Edmund no identificó ningún tipo de reproche en la pregunta de Abigail, por un momento eran como unos amigos que simplemente conversaban; incluso, ella parecía ser mucho más, era como su conciencia; entonces comprendió de quién heredó April esa manera de ser, casi como una psicóloga.

—No lo sé... Por lástima tal vez..., o por ganas de vengarme... Hacerle daño, darle posibilidades y que después se diera cuenta de que todo lo que tiene es gracias a mí... Realmente no lo sé —confesó, sintiéndose apenado—. Es muy confuso lo que siento por Natalia, algunas veces la odio, otras me conmueve...

—¿Qué dice ella? ¿Por qué acepta todo lo que le has dado? Si se supone que debería sentirse avergonzada por lo que te hizo.

—No me reconoce, realmente he cambiado mucho. Ya no soy más ese chico de diecinueve años que ella conoció.

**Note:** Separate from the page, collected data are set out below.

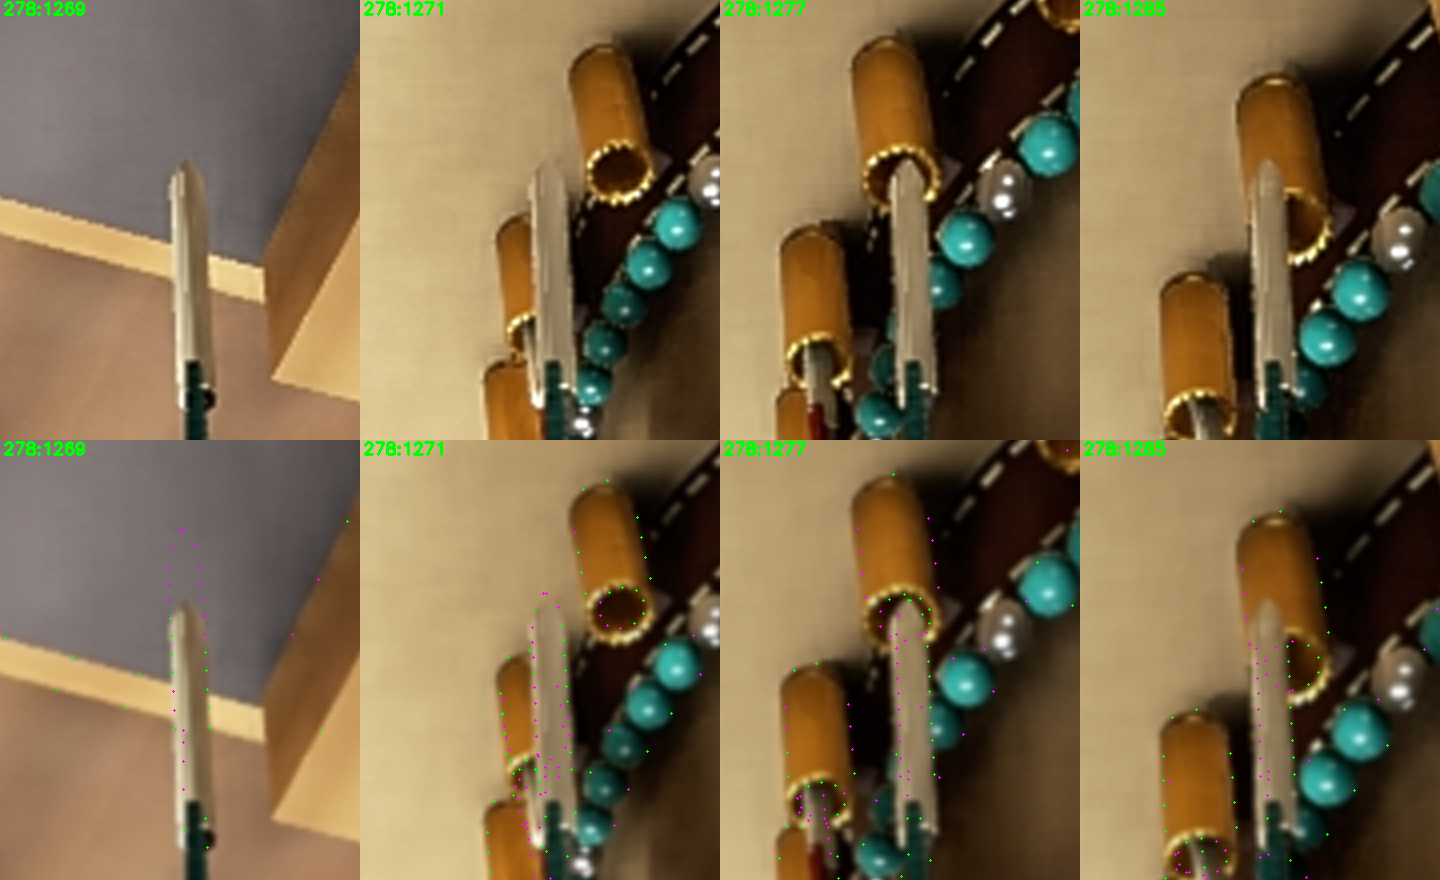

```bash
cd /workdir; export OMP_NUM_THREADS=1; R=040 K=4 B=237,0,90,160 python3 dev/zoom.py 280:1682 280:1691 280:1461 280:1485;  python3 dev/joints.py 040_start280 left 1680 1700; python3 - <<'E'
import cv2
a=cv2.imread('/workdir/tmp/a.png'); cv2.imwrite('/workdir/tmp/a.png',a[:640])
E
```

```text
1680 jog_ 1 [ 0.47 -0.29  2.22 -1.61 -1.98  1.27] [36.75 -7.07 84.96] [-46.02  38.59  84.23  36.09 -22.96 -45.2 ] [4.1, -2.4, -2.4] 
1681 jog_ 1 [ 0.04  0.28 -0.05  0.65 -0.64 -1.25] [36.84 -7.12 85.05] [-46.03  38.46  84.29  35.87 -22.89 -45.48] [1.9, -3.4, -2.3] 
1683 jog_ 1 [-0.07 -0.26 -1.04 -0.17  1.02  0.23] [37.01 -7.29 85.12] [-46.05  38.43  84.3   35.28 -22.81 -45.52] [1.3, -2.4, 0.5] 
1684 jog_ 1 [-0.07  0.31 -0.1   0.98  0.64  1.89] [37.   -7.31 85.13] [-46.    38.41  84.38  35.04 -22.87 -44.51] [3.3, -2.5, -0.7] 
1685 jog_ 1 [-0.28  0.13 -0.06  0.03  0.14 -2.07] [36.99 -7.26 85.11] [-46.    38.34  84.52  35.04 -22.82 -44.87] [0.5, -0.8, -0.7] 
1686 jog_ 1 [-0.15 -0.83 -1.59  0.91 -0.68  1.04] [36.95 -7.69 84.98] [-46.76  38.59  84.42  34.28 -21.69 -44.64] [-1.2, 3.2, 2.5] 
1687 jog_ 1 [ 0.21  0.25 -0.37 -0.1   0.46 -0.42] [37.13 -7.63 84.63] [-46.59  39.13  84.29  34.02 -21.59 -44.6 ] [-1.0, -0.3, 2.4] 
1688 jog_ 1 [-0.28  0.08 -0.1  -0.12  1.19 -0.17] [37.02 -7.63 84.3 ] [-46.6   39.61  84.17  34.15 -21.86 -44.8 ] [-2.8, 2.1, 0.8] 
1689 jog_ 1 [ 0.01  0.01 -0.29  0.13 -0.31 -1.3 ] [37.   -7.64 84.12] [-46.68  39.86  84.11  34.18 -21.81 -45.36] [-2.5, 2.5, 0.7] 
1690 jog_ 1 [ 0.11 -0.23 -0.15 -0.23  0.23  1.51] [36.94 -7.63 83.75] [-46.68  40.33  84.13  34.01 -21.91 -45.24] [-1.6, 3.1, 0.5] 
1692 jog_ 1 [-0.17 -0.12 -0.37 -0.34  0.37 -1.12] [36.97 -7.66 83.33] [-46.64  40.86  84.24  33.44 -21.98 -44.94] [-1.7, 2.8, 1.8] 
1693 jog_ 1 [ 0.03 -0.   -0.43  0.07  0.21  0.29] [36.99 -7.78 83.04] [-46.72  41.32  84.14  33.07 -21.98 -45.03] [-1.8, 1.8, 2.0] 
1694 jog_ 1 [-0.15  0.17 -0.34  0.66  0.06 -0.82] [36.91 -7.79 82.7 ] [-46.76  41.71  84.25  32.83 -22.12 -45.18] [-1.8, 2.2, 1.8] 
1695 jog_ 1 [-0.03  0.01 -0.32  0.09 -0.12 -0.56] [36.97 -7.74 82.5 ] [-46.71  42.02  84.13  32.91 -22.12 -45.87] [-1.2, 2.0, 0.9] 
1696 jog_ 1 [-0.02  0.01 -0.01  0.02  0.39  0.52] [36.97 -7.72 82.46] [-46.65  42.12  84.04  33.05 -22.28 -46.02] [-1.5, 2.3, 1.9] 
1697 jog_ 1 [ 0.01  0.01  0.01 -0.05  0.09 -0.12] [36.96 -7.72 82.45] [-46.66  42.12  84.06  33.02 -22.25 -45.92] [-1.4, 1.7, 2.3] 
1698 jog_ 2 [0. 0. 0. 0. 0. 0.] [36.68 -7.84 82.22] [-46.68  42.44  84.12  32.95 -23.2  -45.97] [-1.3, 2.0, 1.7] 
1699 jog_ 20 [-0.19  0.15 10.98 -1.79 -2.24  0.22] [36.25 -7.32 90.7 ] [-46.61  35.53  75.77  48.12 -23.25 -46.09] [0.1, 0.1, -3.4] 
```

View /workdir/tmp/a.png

Abigail se levantó y caminó hasta él, le posó una mano en el hombro; sin embargo, Edmund no pudo evitar tensarse, preparándose para la lluvia de insultos que iba a soltarle.

—Es normal que estés confundido —dijo con voz calma y una sonrisa conciliadora—. Hasta que no afrontes el momento, hasta que no se enfrenten y discutan sobre lo sucedido hace tantos años, no podrás aclarar lo que sientes hacia ella...

—Yo amo a April... —Se apresuró a decir.

—Lo sé, no te esfuerces en explicármelo, sé que quieres a mi hija... Pero nada es tan inhóspito, salvaje e incomprensible como el amor. Se puede amar de muchas maneras, posiblemente necesitas cerrar círculos en tu vida, porque aún late ese amor del pasado. Ese joven de diecinueve años necesita encontrar respuestas, y la única manera de hacerlo es enfrentando la situación.

Edmund se quedó inmóvil con la mente en blanco, sin saber qué respuesta darle. La mujer no lo estaba juzgando, ciertamente lo comprendía, podía jurar que mucho mejor de lo que lo hacía él mismo.

Ella se marchó sin decir nada más, dejándolo pensativo.

Edmund sabía que no podía decirle a Natalia quién era, no podía confiar en ella, porque bien podría denunciarlo y enviarlo de regreso a prisión; y ahora menos que nunca podía estar encerrado, ahora debía estar al lado de April y su hijo.